There are seasons that change the way a player is remembered.
For Saquon Barkley, 2024 was one of them. Philadelphia knew what they were doing when they picked him up from the New York Giants. They knew that there was much left to be untapped in Barkley after his return in 2022 after two years of seasons plagued with injuries.
The team’s offensive line provided openings before anyone knew the ball had even left the center’s hands. More than 2,000 yards on the ground. A few less than six yards per carry. 15 touchdowns running the ball. A Super Bowl trophy. All of that in your first year with the team is about as much as anyone could expect.
Then the calendar flipped.
Did We Already See the Best of Saquon Barkley in Philadelphia?
Barkley’s Numbers Plummet in 2025
The funny thing about football is how quickly opinions change. One year you’re the player everyone wishes their team had signed. The next, people start wondering if your best football is already behind you.
That’s where Barkley finds himself now.
The raw numbers from 2025 weren’t terrible by any stretch. Plenty of running backs would gladly trade careers for a season like the one Barkley just had. The problem is nobody compares him to the rest of the league anymore. They’re comparing him to the version of himself that dominated the year before.
That’s a comparison almost anyone would lose. It also ignores something important.
Go back and watch the tape instead of the stat sheet. The difference jumps off the screen.
In 2024, Barkley often reached the line of scrimmage with room to make a decision. Sometimes he wasn’t touched until four or five yards downfield. That’s a running back’s dream. The following season looked nothing like that. Defenders were arriving almost immediately, forcing Barkley to dodge traffic before he ever had a chance to build momentum.
The numbers explain why.
During the 2024 season, Barkley averaged an incredible 3.8 yards before first contact, the best mark in football. Last season, that number dropped all the way to 1.7.
Think about that for a second.
That’s more than two yards disappearing before Barkley even had an opportunity to make someone miss.
Running backs don’t control that. Offensive lines do.
Inconsistency at the Offensive Line
Philadelphia’s wasn’t the same group. Cam Jurgens spent the offseason working back from surgery. Landon Dickerson battled through his own health issues. Lane Johnson missed time, and suddenly the unit that made life look easy the year before wasn’t nearly as dominant.
It showed up every Sunday.
The Eagles didn’t always help Barkley, either.

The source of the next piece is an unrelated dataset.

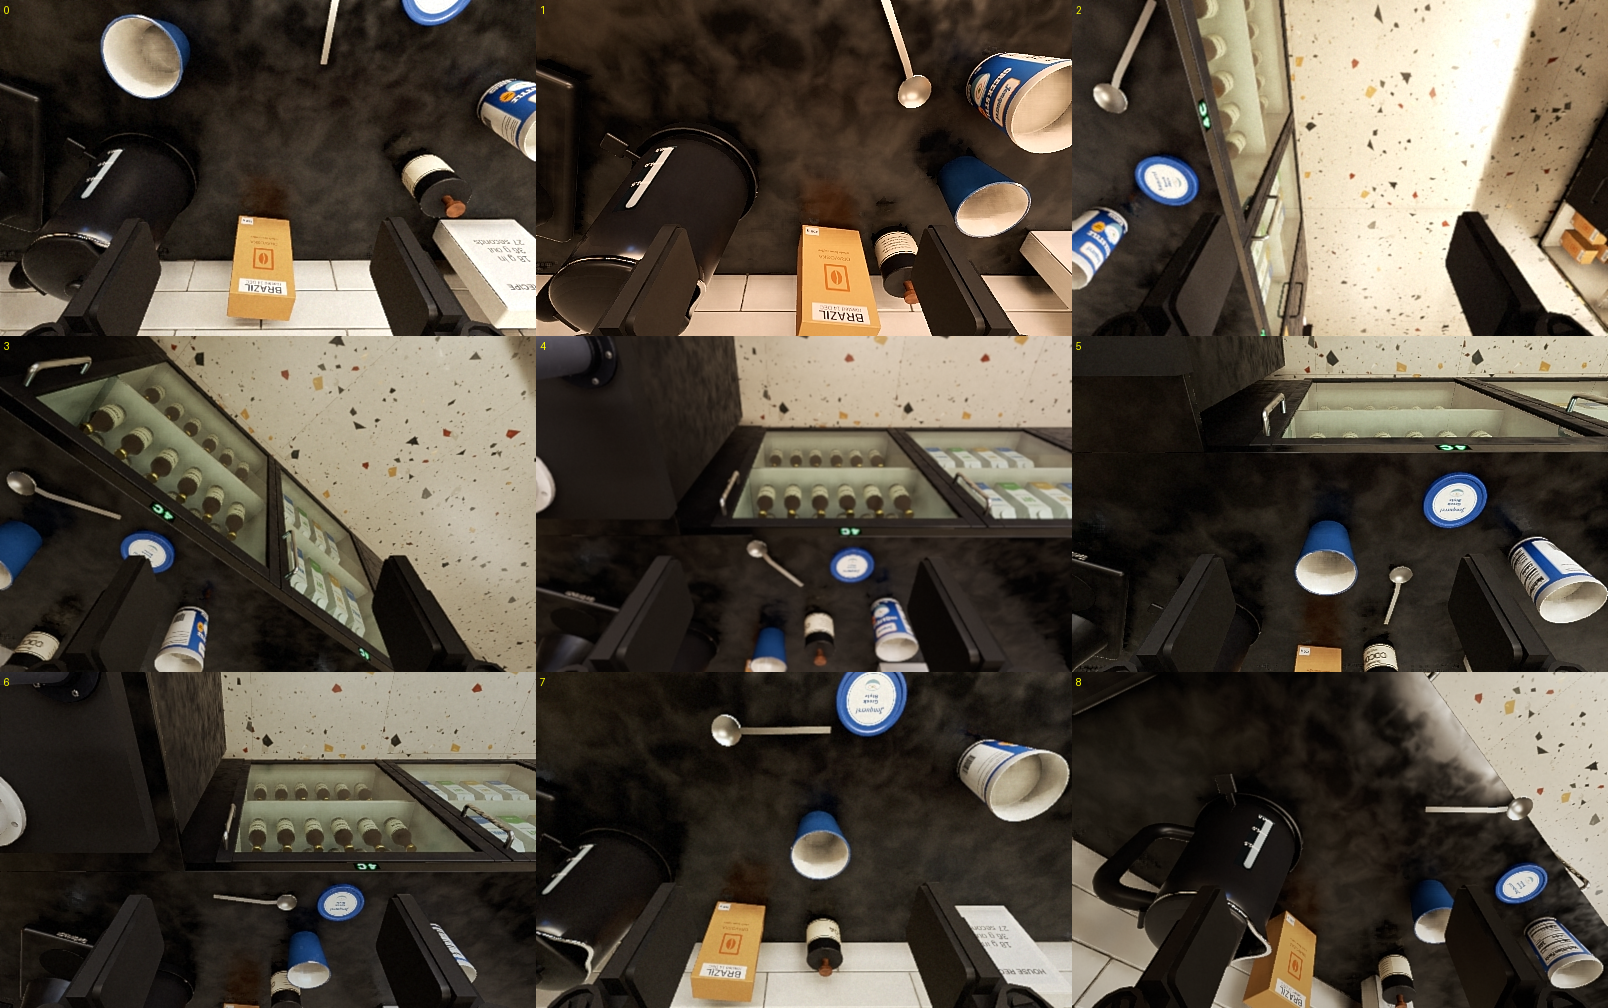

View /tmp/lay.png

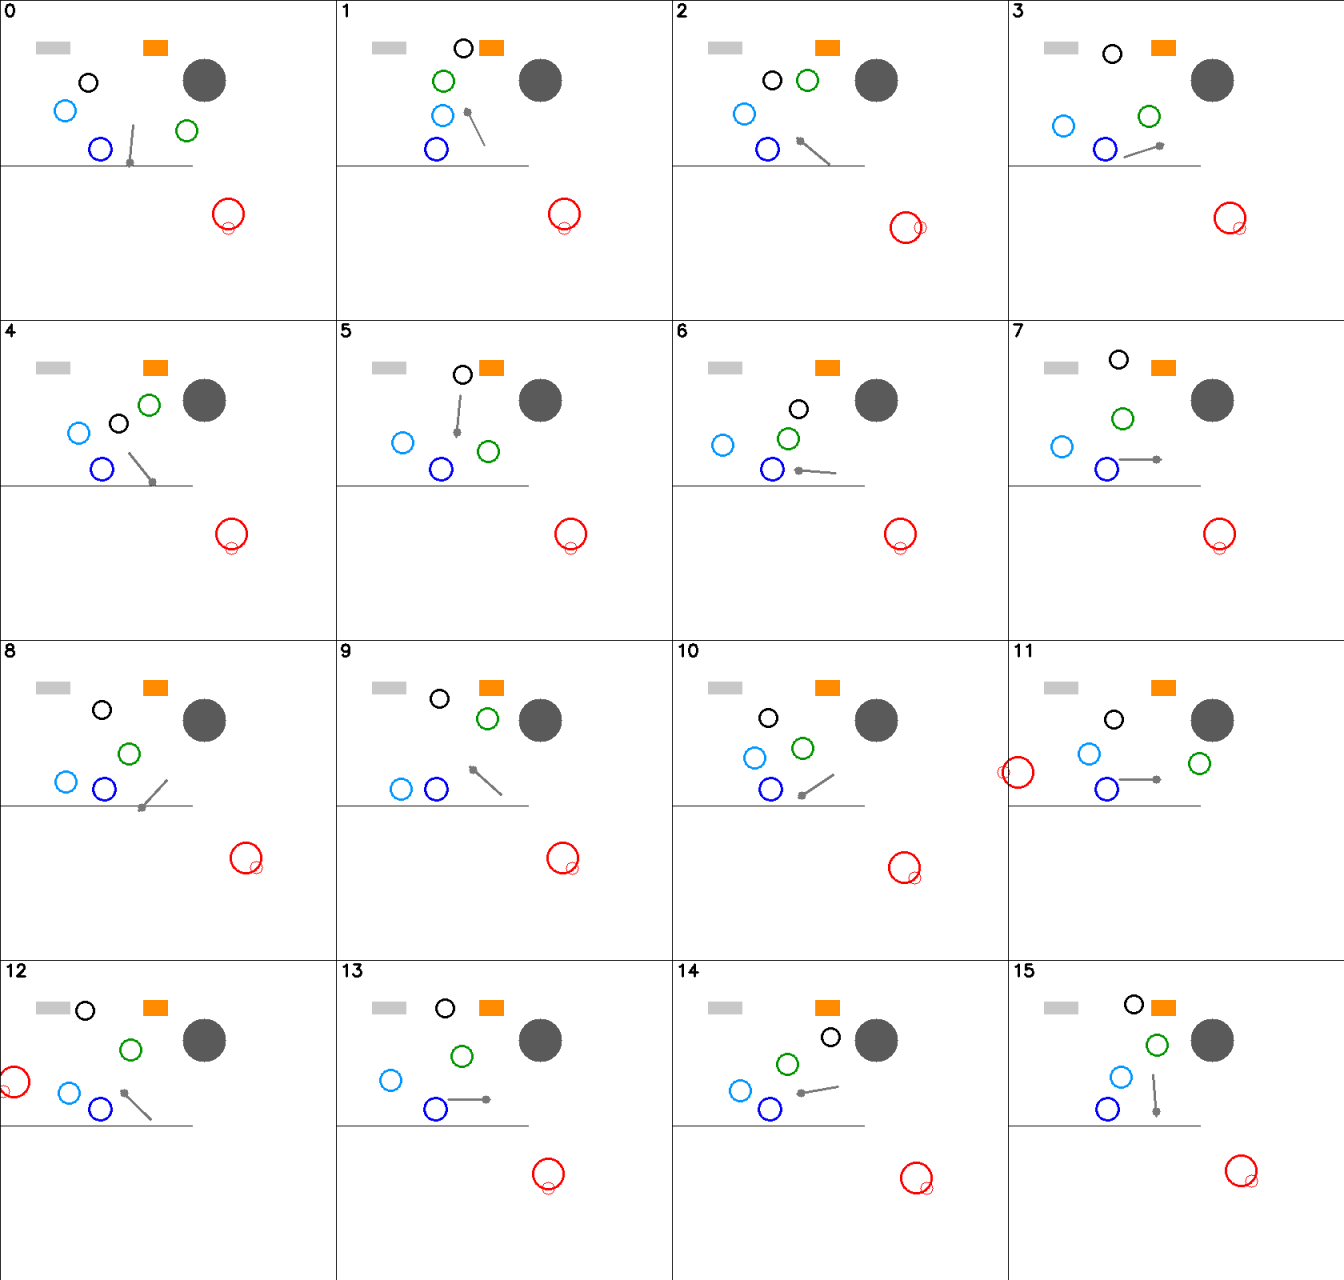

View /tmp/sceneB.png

There were stretches where it felt like the offense forgot what made him dangerous in the first place. Instead of repeatedly letting him attack downhill, Philadelphia asked him to spend more snaps detached from the formation, lining up wide or working from the slot. The Eagles runnin back has always been a capable receiver, but that’s never been where he’s at his best. He’s most dangerous with the ball already in his hands and defenders reacting to him, not waiting for a route to develop.
Has Barkley Lost a Step?
None of this is meant to suggest Barkley hasn’t lost anything.
He’s another year older. Every running back eventually slows down. That’s part of the position. The question is whether the decline everyone thinks they’re seeing belongs to Eagles running back or to the circumstances around him.
Philadelphia has already answered that question internally.
If the Eagles believed Barkley was fading, they wouldn’t have committed to him through the 2028 season. Teams don’t hand out contract extensions based on nostalgia. They do it because they believe the player can still help them win. That’s exactly what makes 2026 so interesting. Not because Barkley has something to prove.
Because the Eagles do.
Can they rebuild the environment that turned him into the most dangerous runner in football? Can the offensive line stay healthy? Can the coaching staff resist the temptation to get too creative and instead lean into what Barkley does better than almost anyone in the league?
Maybe that’s the better way to frame this entire conversation. Everyone keeps asking whether we’ve already seen the best of Barkley. Maybe the real question is whether we’ve already seen the best version of the Eagles around him.
Those aren’t necessarily the same thing.